Die Ergebnisse wurden veröffentlicht in Proceedings of the National Academy of Sciences Januar 22, 2025.
„Muskeln sind das am häufigsten vorkommende Gewebe im menschlichen Körper, daher ist ihre Erhaltung entscheidend für unsere Gesundheit und Lebensqualität“, sagt Ronald Evans, Professor und Direktor des Gene Expression Laboratory bei Salk. „Unsere Studie zeigt, wie unser Körper den Erhalt all dieser Muskeln mit unserer Ernährung und unserem Energieniveau koordiniert, und mit diesen neuen Erkenntnissen können wir therapeutische Interventionen für Patienten entwickeln, die als Nebenwirkung von Gewichtsverlust, Alter oder Krankheit Muskelmasse verlieren.“
Wenn Sie zu lange nichts essen, gerät Ihr Körper in einen Fastenzustand. Wenn das passiert, sendet Ihr leerer Magen ein Hormon namens Ghrelin an Ihr Gehirn, um zu sagen: „Ich habe Hunger!“ Das Gehirn reagiert, indem es Wachstumshormone in den Rest Ihres Körpers ausschüttet, wo es das Wachstum und den Stoffwechsel in Ihren vielen Zellen, Geweben und Organen reguliert.
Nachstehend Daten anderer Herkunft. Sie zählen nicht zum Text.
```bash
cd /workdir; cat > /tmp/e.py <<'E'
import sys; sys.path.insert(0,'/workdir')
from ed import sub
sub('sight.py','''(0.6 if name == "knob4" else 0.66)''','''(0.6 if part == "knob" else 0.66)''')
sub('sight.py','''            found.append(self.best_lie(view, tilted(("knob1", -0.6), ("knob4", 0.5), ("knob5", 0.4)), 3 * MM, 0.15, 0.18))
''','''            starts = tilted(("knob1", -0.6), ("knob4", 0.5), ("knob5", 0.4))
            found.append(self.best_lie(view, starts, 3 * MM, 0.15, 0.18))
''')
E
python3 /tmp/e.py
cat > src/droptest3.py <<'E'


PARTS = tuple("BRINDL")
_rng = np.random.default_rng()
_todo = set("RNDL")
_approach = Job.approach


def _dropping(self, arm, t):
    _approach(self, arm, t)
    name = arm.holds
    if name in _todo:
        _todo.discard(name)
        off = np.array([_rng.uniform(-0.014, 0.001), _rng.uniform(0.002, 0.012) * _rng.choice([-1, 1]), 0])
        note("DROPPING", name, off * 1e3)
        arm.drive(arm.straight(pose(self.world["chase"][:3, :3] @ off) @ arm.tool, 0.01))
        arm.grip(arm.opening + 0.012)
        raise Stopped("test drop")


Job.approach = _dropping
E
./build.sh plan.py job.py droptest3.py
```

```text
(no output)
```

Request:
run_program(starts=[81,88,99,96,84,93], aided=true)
Auf seinem Weg durch Ihren Körper heftet sich das Wachstumshormon an Zellen und weist sie an, ein weiteres Protein namens insulinähnlicher Wachstumsfaktor 1 (IGF1) zu produzieren, das dann die wichtige Aufgabe übernimmt, das Muskelwachstum zu kontrollieren.
In der Zeit zwischen der Ankunft des Wachstumshormons und der IGF1-Synthese gibt es ein komplexes Netz von Proteinen, die bestimmen, wie viel IGF1 produziert wird. Ein solches Protein ist SOCS2, das die IGF1-Produktion verlangsamt. Ohne SOCS2 gerät die IFG1-Produktion außer Kontrolle und verursacht Gigantismus. Andererseits bedeutet zu viel SOCS2 zu wenig IFG1, was zu einem Verlust an Körpergröße und Kraft führt.
Dennoch ist SOCS2 nur einer der Akteure auf dem Weg zwischen Wachstumshormon und IGF1. Um Menschen vor schnellem Muskelschwund zu schützen, mussten die Wissenschaftler von Salk ein klareres Bild der Mechanismen bekommen, die dem Muskelerhalt zugrunde liegen. Auf der Suche nach anderen potenziellen Akteuren durchforsteten die Forscher eine nationale Datenbank menschlicher Gewebeproben und stellten fest, dass BCL6 in Muskelzellen in großen Mengen vorhanden ist – ein Hinweis darauf, dass es in diesem Prozess eine wichtige Rolle spielen könnte.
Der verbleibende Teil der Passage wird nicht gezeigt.